Difficult question. I can never be a Mrs. Rupa Mehra. She is the kind of woman I despise the most. I know two Mrs. Rupa Mehras in real life, and they are the most annoying people on earth and I have zero tolerance for them. Real-life Mrs. Rupa Mehras caused a lot of damage in the lives of their family members, all the while claiming that they “want the best for them.” What they don’t understand is that they want the best for themselves and/or what they think is the best. They are very persistent people, they want to control the lives of other people. I cannot tolerate them and I have no sympathy for them. Lata was very very tolerant of her mother. I could not have done it. Mrs. Rupa mehra is the kind of mother that makes her children run away from home (and Lata almost did it but eventually she came to sympathize with her mother.)

I have built my entire life philosophy around not being a Mrs. Rupa Mehra to my daughter.

Haresh is a good, hard-working person. I kept feeling sorry for him throughout the book, I don’t know why.



Posted by Sterling on 31/8/2009, 8:42:47, in reply to “Re: A Suitable Boy”

In a culture in which everyone is deeply involved with extended family, it may be just as well that Lata did not choose Amit. Lata would be bound even more closely to Meenakshi and Kakoli than she already is. That might not be a recipe for happiness.

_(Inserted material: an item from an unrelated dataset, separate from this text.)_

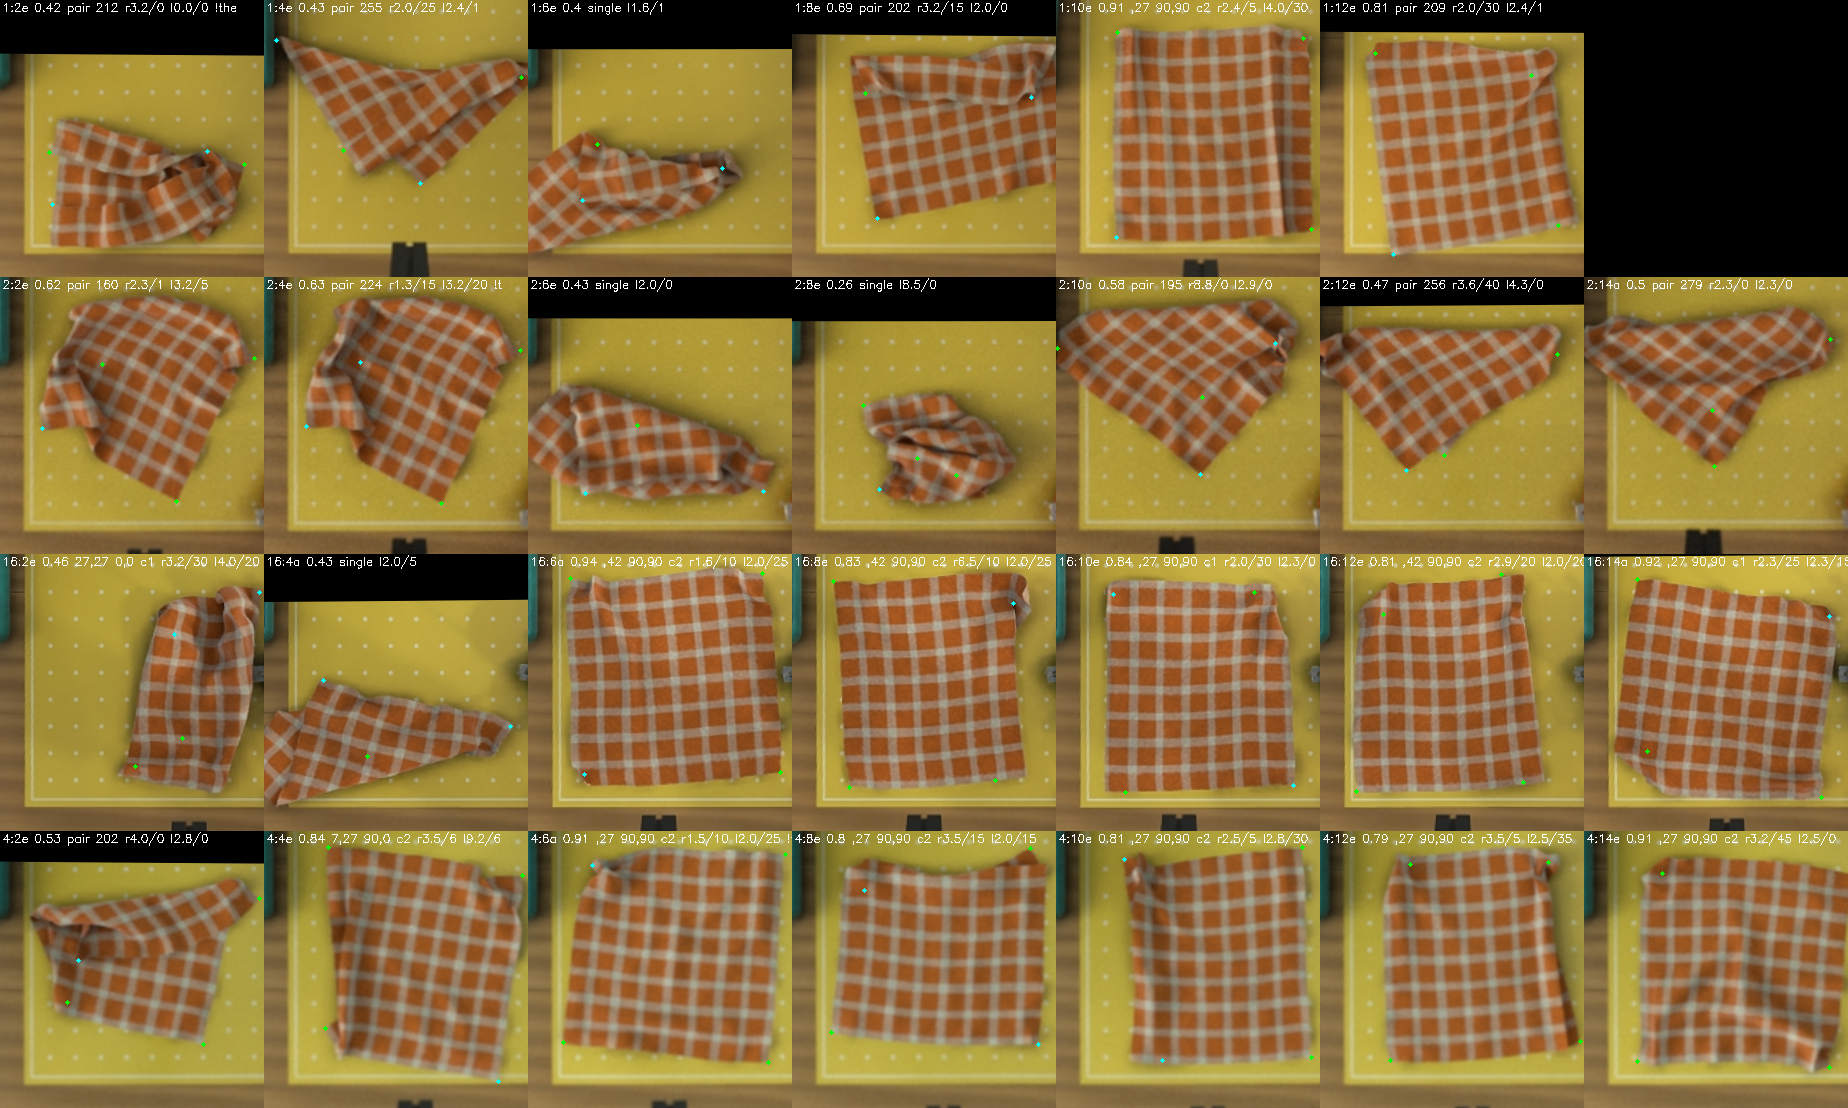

You’re very harsh on Mrs. Rupa Mehra. I agree that she is obnoxious in many ways, but I also felt sorry for her. Maybe it is because there are no Mrs. Rupa Mehras in my life. (I have a couple in my practice, but since I see all their pain from their own point of view, my sympathies lie with them.)

As for the couplets, this does not seem so hard to me. I agree, Lale, that with practice it would likely come pretty easily.


Posted by Guillermo Maynez on 31/8/2009, 19:48:44, in reply to “Re: A Suitable Boy”

I agree with Lale on the subject of Mrs. Rupa Mehra. As I said in a previous post, she would have made the Mother in Law from Hell, and I obviously consider you, Sterling, a very compassionate and tolerant person. Fortunately my mother is not anything like her, but some relatives are a bit alike.

I also agree with Lale in preferring Amit over Haresh. Lata is an intellectual girl, and the world of Amit and his family, family-bounded as it would have surely been, seems to me preferable to the arid and languishing world of a Czech foot factory.


Posted by Lale on 29/8/2009, 11:01:29, in reply to “A Suitable Boy”

Did you wonder how Amit, Kakoli and Tapan were able to come up with those couplets, just like that?

It is possible. Sometimes when you educate your mind to do something like that, it becomes automatic and you can’t even stop yourself from doing it. I guess this is how rappers can rap spontaneously.

When I was a child, with a friend of mine (I think we were 12-13) we invented a way of speech which became so natural to us we couldn’t stop doing it. For other people this was very difficult to do it so spontaneously, but for us it was automatic.

We were switching the places of consecutive consonants. This is not possible in English, but in Turkish, it worked very well.

Our parents hated it, because we talked to them like that too. They told us to stop it, and it took months to re-train our brains to not do it.